Вечером сломанную скрипку с футляром доставил мне на дом наш сосед Петя, правая рука Янгули, бросил у порога и удрал.
Тетя Нина в ярости исцарапала себе лицо и прокляла Петю, потом скрипку, потом Янгули Александриди, меня и, наконец, мою маму. Я и сейчас еще слышу ее причитания:
– Чтоб тебе не вырасти... чтоб тебе коротышкой засохнуть, Петя-а-а-а!.. Пропади ты пропадом!.. Чего еще ждать от тебя и твоего отца-зеленщика! Откуда вам знать, что это за скрипка, какая цена ей! Для вас Страдивари с Паганини – пара дровосеков!.. Янгули Александриди – вот кого бы я придушила, четвертовала! Да что с него взять! О какой еще музыке толковать с невеждой... он и вырос-то под ослиный рев!.. Нет, тут всему виной этот мерзавец, хулиган, поселившийся в моем доме! Его бы первого я убила... Пропащая душа, бедная ты моя сестра, Анико! Мало мне было своих несчастий, так ты еще на мою шею этого душегуба и злодея посадила! Сущая чума!.. Горе мне, горе-е...
Так наступил конец моей музыкальной одиссеи и началась в моей жизни новая эра – пришло время бороться за свое существование.
Назавтра Янгули и Петя дожидались нас с Кокой у ворот школы. При виде их сердце у меня сразу сжалось. Но я прошел мимо как ни в чем не бывало.
– Скрипка! – Голос принадлежал Пете. Я остановился.
– Надо поговорить! – подойдя ко мне, сказал Янгули.
– О чем?
– За железной дорогой, под мостом.
– Где угодно! – ответил я и пошел за ним.
Янгули шел впереди, следом мы с Кокой.

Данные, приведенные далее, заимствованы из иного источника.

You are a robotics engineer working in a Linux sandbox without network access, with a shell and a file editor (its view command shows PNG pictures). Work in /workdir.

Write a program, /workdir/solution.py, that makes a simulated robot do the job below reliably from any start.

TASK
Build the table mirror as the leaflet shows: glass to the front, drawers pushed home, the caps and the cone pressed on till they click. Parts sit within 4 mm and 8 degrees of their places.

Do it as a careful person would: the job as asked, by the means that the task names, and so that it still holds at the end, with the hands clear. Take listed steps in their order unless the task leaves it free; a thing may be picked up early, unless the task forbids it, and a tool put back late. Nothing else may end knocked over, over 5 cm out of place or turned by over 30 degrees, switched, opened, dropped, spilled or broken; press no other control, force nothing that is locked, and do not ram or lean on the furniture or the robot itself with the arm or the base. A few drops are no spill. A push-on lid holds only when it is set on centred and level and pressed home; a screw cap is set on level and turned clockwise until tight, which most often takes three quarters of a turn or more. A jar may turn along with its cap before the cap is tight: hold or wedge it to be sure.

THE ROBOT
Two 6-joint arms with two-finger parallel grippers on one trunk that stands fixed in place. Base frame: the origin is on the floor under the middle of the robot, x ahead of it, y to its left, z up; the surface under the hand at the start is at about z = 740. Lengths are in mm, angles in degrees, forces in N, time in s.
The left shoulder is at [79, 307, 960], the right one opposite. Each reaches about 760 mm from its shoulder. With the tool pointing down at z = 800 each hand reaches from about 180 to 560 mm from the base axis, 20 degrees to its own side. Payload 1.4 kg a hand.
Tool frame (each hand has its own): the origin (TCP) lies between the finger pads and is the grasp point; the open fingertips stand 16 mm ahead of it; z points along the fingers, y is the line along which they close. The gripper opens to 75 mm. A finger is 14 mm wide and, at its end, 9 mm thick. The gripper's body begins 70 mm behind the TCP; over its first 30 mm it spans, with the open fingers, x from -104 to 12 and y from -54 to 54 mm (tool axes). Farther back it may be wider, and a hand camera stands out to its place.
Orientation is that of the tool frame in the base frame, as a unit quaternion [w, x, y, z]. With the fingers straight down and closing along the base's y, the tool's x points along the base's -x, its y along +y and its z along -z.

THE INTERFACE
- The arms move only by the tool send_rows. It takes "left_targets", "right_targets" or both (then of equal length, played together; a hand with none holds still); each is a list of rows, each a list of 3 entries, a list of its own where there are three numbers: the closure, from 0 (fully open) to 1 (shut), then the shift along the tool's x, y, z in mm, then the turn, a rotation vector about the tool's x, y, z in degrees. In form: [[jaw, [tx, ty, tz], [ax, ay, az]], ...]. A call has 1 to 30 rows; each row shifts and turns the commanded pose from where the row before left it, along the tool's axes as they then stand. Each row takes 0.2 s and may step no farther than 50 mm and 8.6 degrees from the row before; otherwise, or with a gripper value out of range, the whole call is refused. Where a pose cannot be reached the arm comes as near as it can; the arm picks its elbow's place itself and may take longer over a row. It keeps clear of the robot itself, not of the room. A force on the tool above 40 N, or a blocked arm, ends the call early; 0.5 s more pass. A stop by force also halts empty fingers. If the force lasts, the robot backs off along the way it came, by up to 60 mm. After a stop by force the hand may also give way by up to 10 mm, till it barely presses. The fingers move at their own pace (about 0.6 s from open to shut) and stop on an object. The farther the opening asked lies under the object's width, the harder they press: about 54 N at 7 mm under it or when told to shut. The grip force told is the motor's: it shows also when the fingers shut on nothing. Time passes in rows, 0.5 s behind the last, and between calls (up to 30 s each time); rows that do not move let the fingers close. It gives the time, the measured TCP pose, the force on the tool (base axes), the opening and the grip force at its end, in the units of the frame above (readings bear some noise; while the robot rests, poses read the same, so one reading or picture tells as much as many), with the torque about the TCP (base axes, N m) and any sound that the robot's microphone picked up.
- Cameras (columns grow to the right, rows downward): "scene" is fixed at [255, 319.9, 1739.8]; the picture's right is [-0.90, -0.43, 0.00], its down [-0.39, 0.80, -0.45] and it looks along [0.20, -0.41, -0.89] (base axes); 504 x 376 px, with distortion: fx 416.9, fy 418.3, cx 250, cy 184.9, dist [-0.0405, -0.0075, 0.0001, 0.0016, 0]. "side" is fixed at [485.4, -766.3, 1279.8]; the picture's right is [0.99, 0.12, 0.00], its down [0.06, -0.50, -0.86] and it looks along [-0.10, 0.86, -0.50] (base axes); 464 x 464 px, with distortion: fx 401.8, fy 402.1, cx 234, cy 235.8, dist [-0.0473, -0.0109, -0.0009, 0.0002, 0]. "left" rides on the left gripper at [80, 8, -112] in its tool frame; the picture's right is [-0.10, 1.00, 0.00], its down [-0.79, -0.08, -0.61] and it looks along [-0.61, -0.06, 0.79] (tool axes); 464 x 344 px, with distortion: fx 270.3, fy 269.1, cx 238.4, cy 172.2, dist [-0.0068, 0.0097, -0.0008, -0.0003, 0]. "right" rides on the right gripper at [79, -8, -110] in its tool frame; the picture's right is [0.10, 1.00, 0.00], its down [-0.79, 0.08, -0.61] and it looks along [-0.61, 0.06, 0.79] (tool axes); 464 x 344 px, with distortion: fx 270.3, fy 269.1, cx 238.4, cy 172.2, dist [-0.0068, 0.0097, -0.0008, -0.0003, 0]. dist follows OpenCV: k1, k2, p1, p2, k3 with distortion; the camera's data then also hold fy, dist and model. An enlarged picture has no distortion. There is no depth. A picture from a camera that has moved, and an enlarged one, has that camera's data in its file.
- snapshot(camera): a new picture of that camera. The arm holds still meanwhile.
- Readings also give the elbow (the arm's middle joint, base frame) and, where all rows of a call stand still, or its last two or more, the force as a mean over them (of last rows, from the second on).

Петя замыкал шествие – наверно, чтобы мы не сбежали.
– Ну, нам хана! – пал духом Кока.
Он ведь был на два года моложе меня и не раз отведал оплеух Янгули.
– Не бойся, хватит ныть! – Я успокаивал его, хотя у самого на сердце кошки скребли.
Когда мы спускались с насыпи, Кока едва не ударился в бегство. Но я поймал его за руку и дальше уже держал изо всех сил.
– Куда ты, бичо, не позорься.
– Ты его еще не знаешь, – простонал Кока. – Измордует до полусмерти.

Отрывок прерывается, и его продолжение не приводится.